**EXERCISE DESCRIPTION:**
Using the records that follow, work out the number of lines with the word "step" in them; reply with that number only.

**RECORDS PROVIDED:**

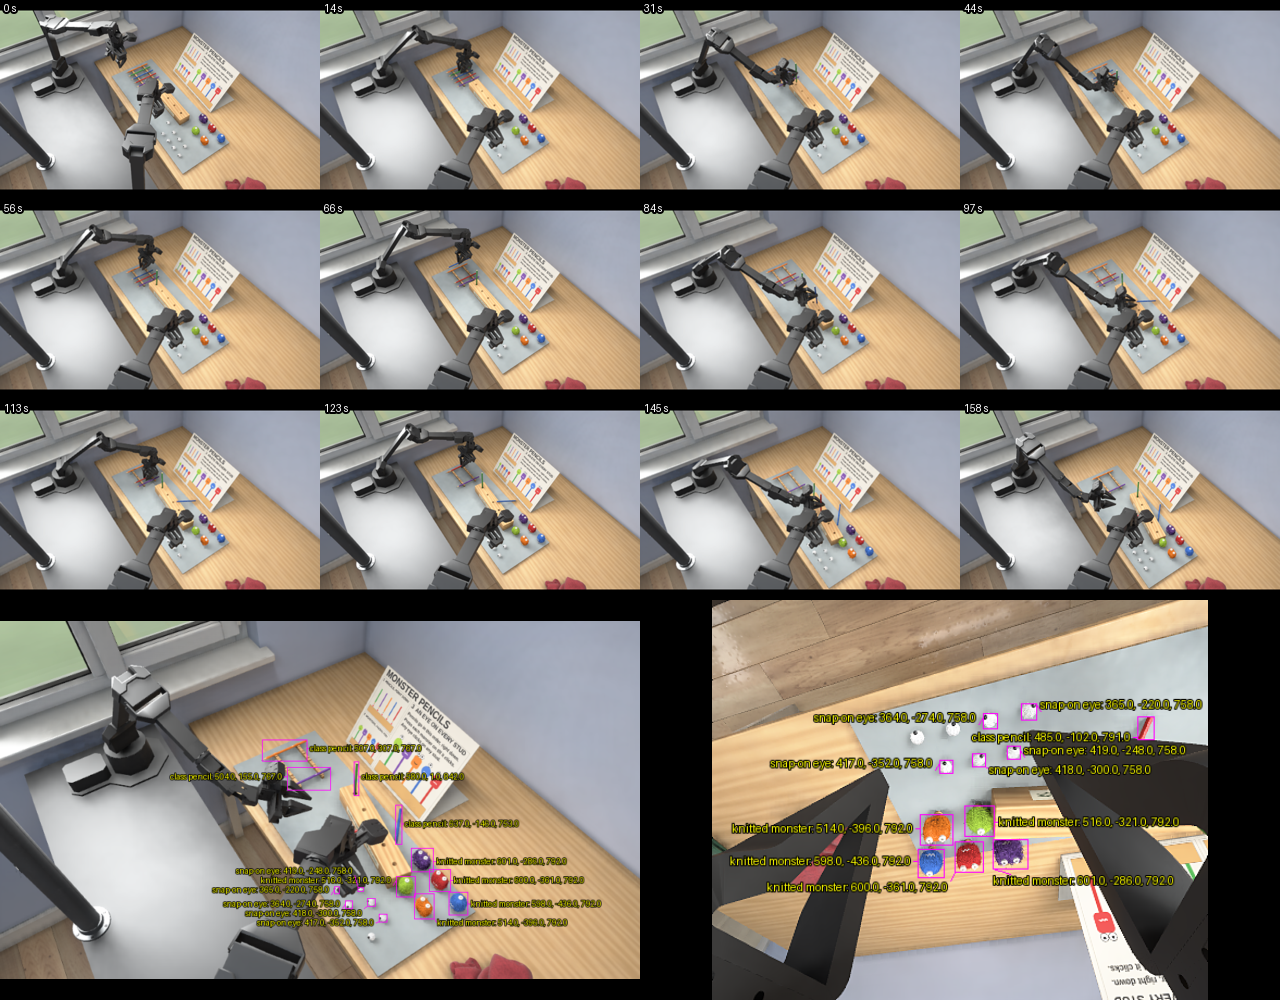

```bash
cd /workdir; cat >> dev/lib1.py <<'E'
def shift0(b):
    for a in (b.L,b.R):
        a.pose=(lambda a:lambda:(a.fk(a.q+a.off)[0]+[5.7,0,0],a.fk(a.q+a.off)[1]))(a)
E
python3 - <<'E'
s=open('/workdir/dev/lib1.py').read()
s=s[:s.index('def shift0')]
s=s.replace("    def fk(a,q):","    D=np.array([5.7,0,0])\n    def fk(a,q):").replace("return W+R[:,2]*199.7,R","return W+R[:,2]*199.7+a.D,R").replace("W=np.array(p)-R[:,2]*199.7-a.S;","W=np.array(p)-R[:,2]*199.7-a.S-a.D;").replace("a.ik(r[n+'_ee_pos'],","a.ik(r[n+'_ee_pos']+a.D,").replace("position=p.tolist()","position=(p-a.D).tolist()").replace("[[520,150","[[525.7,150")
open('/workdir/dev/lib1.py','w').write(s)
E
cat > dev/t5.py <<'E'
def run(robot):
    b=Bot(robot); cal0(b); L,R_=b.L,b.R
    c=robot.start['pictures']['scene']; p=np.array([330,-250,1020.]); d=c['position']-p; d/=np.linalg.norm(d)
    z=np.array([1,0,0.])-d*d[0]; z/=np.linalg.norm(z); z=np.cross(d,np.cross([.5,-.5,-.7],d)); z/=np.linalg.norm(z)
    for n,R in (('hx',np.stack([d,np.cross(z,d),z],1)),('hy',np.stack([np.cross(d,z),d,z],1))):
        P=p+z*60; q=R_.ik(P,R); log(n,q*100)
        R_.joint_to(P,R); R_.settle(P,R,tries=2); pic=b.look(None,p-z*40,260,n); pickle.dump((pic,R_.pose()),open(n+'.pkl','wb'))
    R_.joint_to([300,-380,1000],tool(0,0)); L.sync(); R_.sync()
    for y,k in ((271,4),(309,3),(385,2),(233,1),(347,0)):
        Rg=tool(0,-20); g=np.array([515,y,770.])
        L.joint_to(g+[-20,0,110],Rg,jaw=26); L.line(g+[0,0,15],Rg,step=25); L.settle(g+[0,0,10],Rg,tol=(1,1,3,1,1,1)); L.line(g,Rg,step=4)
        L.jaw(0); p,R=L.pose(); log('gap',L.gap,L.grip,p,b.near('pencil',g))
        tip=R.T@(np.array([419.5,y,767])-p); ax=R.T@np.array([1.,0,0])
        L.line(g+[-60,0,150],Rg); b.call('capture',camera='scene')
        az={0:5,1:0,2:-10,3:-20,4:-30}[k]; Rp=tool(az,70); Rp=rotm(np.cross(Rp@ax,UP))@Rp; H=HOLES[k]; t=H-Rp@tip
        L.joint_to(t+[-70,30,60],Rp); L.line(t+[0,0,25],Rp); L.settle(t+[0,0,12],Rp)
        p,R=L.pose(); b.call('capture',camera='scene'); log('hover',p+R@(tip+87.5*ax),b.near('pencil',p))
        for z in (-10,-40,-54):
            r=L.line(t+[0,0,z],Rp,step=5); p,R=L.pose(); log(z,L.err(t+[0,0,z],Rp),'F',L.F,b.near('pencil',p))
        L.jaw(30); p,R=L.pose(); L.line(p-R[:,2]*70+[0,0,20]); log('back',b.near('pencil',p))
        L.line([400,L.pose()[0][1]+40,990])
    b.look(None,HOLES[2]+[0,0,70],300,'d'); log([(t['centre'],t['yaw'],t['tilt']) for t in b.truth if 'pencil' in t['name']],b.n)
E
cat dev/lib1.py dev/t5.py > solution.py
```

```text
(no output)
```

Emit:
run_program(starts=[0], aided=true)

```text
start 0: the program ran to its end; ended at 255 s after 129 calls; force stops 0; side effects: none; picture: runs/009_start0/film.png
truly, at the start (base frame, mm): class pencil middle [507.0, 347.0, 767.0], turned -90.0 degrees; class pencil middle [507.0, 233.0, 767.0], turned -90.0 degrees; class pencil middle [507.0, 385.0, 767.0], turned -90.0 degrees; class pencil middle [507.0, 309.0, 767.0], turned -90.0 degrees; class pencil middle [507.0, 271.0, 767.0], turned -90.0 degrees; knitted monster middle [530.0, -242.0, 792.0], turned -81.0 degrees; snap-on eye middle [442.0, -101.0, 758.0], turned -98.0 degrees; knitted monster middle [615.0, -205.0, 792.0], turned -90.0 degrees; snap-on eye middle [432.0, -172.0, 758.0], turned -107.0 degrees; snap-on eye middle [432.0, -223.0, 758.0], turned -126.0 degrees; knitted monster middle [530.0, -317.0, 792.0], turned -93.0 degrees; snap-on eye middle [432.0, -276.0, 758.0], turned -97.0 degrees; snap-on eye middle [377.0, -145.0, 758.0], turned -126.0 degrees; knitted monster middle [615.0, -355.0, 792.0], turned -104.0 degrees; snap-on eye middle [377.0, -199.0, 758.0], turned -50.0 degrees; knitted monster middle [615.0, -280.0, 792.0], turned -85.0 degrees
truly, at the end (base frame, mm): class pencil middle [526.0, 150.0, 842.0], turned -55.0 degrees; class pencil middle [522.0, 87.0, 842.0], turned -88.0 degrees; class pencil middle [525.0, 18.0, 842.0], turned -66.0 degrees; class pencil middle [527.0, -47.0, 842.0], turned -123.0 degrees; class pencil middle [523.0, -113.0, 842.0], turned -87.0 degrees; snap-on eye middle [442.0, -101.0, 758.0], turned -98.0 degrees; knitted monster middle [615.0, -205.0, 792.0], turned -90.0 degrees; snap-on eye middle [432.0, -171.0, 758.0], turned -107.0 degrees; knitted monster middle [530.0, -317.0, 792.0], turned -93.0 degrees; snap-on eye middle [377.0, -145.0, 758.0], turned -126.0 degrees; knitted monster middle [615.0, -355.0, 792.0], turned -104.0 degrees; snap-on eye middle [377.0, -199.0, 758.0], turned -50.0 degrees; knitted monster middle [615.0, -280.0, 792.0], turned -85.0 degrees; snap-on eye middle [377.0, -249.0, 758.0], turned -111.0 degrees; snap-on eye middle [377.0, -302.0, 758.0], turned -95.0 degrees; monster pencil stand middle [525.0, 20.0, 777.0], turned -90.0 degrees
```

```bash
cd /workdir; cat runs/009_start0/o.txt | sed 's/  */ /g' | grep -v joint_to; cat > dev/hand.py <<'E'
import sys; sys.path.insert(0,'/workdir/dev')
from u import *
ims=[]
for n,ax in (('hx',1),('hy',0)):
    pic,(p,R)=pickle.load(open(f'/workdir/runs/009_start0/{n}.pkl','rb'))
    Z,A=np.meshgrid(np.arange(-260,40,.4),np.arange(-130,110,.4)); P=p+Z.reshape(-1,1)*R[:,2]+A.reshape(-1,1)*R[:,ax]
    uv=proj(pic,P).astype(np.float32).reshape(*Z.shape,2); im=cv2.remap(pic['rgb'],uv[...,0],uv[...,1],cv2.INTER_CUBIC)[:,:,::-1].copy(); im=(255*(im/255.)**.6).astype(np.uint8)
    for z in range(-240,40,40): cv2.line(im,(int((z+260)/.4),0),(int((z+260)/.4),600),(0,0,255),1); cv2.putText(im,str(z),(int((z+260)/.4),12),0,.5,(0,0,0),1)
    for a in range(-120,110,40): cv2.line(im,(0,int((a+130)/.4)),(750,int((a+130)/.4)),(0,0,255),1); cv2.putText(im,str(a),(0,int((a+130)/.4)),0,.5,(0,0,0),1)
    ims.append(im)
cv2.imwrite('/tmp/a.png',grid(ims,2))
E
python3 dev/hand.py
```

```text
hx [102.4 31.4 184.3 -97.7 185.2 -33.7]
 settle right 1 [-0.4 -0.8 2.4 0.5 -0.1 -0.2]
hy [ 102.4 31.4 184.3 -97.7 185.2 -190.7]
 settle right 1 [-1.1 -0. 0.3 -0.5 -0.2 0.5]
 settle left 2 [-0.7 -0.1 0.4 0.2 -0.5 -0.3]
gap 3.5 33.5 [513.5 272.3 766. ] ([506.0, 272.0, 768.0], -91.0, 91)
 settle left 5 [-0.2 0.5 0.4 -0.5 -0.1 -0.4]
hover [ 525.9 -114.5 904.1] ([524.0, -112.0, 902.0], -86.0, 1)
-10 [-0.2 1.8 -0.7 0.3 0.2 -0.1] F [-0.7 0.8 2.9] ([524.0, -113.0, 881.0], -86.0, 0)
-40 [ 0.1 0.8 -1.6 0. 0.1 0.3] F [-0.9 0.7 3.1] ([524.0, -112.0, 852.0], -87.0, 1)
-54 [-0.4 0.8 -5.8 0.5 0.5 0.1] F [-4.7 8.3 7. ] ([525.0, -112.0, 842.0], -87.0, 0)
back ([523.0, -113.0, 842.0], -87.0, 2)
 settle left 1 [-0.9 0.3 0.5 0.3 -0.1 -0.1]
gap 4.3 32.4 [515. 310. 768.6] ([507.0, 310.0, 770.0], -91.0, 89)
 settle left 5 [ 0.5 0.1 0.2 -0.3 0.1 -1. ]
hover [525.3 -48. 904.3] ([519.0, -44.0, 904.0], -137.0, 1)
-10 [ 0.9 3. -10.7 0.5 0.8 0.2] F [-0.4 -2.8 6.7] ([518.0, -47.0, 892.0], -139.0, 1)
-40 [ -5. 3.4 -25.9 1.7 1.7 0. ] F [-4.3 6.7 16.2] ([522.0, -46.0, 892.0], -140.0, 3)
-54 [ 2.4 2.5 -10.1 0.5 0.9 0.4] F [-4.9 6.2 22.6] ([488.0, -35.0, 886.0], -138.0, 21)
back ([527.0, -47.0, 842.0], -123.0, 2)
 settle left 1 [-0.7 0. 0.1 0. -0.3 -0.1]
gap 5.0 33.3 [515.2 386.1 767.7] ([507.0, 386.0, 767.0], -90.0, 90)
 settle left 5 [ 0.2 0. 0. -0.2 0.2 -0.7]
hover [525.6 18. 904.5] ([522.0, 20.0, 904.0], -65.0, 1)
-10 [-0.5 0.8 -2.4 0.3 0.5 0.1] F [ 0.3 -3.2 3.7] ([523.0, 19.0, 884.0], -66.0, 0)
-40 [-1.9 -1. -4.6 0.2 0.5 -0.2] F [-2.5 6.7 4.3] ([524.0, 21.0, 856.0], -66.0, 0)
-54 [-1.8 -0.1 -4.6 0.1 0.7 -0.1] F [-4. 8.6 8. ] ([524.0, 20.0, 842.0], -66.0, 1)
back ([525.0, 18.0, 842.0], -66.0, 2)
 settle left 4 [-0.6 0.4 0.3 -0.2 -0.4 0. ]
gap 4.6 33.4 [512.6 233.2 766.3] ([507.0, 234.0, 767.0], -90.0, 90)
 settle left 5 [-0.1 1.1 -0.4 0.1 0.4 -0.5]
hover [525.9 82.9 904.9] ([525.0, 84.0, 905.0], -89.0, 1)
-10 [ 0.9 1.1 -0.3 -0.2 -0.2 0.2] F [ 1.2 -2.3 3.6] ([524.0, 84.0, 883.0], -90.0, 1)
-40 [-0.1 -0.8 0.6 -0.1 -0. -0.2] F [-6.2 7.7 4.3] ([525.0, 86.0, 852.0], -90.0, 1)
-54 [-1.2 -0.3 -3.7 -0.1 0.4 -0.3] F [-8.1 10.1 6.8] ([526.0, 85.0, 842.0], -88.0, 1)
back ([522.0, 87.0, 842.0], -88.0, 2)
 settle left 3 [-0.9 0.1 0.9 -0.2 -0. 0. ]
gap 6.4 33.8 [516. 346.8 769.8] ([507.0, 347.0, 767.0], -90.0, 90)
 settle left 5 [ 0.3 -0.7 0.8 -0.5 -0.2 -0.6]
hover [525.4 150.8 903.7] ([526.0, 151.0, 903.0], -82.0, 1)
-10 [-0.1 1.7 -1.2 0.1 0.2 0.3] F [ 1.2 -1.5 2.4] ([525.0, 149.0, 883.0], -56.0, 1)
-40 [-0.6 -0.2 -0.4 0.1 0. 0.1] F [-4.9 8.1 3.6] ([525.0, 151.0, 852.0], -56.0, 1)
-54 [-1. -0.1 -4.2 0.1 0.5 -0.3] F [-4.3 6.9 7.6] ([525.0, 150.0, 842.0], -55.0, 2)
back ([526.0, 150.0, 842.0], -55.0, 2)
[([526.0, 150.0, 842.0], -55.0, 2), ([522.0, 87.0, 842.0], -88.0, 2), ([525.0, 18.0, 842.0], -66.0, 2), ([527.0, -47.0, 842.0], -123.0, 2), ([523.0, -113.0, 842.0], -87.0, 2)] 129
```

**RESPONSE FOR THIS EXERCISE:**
2